10 August 2010  CRISIS UPDATE:  AVERTED!
Dear Friends:

Last week SHARE was able to head off a major crisis. Our operating funds were so low that we had run out of funds for month of August expenses. We were at the point of shutting down the eleven indoor shelters in outlying neighborhoods.  SHARE's Direct Action Work Group (aka DAWG) went into action:

Monday, August 2nd, in the midst of moving the SHARE Office, 35 of sat down for one last time in our old office to prepare for visiting the (just one week on the job) Seattle Human Services Director Dannette Smith. Thirty five strong, we went up to the 58th floor office of Ms. Smith. However, after being in office for a full week, she had gone back home to Georgia for two weeks for “family matters."  Her Administrative Assistant suggested that if SHARE really had an emergency, we should go see the Mayor. So, after a vote, that’s what we did.

After we had waited about five minutes in his lobby, the Mayor came out!  He asked us to meet with his Chief of Staff and Head of Planning and Operations, so we did.  They promised nothing, but were friendly and concerned.  Next day the Chief of Staff called and set up a meeting for the following day.
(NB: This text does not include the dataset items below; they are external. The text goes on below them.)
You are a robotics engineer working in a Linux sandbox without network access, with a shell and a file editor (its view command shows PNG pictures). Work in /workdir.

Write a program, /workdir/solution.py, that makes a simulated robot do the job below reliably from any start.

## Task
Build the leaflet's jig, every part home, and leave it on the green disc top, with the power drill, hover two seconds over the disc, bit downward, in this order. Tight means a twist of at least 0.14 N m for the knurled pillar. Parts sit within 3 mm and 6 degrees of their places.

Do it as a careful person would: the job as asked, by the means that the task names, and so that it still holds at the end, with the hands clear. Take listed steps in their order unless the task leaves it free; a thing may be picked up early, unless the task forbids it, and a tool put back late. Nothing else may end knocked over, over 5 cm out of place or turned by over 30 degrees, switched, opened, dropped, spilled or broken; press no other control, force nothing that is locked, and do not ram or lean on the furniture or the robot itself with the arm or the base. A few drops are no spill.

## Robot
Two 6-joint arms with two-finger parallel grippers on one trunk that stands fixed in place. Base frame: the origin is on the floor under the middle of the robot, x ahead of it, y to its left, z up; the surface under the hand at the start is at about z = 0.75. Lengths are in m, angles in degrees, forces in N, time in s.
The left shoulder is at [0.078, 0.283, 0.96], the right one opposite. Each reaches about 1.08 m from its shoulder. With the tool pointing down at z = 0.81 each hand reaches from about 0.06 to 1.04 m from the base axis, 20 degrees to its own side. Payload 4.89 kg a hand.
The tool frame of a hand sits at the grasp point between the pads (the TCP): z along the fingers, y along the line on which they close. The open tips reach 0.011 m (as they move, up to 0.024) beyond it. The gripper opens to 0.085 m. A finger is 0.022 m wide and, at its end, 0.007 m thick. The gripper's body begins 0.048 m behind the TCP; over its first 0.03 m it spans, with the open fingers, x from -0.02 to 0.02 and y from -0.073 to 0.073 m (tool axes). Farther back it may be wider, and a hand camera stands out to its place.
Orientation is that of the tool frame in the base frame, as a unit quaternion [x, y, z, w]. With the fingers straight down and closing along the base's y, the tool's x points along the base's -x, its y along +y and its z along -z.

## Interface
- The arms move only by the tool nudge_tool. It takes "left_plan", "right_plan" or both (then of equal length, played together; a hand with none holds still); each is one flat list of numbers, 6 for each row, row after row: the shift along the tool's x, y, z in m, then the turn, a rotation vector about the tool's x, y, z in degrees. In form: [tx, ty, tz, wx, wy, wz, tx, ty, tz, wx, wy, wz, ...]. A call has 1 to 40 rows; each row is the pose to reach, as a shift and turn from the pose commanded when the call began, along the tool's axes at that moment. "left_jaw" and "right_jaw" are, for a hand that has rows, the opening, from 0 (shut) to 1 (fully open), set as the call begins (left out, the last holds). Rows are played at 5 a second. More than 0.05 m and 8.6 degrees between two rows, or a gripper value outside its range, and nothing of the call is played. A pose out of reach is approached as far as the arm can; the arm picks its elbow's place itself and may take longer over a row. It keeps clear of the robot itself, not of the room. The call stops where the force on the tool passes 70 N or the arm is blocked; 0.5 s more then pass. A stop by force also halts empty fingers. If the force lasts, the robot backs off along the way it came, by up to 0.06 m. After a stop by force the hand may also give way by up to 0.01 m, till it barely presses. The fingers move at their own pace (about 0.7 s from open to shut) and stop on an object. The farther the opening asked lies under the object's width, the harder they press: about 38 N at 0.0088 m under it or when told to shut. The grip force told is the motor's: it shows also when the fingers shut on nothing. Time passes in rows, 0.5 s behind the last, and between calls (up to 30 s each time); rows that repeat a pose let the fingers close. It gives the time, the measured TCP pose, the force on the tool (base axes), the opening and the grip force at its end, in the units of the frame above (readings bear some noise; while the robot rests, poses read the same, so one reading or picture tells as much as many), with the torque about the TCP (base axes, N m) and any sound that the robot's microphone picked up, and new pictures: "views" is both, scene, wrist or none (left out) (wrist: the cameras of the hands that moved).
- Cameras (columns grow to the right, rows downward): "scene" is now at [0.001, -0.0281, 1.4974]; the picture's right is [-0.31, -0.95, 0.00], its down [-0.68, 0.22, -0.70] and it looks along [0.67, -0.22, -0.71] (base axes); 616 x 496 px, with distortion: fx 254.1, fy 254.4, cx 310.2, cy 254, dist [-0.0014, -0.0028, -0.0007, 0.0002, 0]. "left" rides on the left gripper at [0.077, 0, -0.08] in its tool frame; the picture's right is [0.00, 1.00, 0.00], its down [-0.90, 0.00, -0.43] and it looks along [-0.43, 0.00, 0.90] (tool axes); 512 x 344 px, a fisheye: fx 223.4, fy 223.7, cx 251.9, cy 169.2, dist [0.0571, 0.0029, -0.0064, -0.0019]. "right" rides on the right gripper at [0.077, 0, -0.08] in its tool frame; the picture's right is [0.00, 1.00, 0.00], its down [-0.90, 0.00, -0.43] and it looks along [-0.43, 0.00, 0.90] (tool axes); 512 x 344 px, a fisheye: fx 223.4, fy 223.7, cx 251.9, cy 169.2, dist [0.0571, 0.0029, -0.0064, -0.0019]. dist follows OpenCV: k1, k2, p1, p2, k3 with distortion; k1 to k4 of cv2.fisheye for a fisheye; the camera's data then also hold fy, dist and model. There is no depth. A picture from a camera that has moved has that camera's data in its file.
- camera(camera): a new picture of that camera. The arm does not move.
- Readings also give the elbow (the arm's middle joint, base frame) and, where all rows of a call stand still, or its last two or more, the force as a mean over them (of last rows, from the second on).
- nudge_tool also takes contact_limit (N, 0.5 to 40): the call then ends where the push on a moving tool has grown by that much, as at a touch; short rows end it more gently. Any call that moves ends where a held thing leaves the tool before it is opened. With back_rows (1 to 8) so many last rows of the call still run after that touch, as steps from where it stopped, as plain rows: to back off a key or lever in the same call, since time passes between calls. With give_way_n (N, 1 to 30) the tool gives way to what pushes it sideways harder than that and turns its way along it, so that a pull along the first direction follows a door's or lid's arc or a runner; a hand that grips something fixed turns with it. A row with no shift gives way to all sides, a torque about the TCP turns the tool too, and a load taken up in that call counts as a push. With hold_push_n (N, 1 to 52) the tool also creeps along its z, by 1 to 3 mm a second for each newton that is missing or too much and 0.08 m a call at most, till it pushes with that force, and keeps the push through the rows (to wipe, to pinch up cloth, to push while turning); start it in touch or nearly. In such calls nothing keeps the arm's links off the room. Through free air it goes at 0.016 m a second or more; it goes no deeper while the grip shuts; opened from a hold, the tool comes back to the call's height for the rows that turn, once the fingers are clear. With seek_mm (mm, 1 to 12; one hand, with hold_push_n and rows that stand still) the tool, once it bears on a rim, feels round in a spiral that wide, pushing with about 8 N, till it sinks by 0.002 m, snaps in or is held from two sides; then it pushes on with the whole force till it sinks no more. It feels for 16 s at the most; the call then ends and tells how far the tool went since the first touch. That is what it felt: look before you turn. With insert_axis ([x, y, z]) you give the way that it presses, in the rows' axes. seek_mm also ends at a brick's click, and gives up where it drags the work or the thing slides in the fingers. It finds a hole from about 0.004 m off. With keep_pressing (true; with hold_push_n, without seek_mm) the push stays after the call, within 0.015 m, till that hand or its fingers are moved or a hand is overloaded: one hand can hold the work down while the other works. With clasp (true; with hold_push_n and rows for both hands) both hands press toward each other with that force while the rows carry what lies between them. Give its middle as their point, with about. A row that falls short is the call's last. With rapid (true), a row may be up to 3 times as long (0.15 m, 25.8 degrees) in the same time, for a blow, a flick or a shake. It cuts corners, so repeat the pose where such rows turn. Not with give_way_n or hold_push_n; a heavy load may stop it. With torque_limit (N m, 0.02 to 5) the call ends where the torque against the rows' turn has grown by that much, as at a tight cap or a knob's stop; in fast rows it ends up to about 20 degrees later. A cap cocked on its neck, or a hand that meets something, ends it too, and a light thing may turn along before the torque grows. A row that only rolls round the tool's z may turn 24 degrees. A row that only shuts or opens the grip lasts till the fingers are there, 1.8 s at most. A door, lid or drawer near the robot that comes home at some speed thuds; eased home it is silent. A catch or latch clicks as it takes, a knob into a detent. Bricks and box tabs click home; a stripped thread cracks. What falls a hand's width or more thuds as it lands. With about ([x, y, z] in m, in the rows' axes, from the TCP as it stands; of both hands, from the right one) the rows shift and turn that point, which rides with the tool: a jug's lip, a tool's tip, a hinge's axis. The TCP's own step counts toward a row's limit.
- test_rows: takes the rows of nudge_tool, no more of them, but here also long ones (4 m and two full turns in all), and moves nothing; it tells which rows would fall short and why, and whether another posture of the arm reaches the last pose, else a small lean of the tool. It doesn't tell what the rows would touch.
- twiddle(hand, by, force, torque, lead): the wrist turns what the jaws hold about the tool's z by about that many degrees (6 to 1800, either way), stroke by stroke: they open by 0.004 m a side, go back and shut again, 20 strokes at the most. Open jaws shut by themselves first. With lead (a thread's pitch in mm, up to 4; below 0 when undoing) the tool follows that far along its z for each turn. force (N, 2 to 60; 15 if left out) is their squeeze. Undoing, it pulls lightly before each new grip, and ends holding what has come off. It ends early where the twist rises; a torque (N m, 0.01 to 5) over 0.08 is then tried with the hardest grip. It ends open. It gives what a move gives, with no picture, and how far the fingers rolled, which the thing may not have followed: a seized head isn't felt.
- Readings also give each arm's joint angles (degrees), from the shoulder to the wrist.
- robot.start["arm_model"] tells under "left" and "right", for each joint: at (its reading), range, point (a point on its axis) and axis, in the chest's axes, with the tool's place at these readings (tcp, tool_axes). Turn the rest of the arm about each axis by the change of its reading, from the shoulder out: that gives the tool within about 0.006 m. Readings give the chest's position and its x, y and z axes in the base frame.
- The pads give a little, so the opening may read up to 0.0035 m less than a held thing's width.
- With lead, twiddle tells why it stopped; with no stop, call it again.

At this second meeting on August 4th, Mayor McGinn’s Human Service Department negotiator promised that they would see to it that our shelters would stay open this year.

Since the financial crisis has been publicized we have received twenty thousand dollars in donations by generous supporters.  This will keep us stable for the next month, give or take.  The shelters can remain open for now, since we have enough money to pay for over a month’s worth of bus tickets.   

We want to thank the supporters who donated the funds that will keep us afloat, as well as Mayor McGinn for welcome change: greeting us kindly, listening to our concerns, and starting to work with us in the struggles of homeless people in Seattle to stay together and safe.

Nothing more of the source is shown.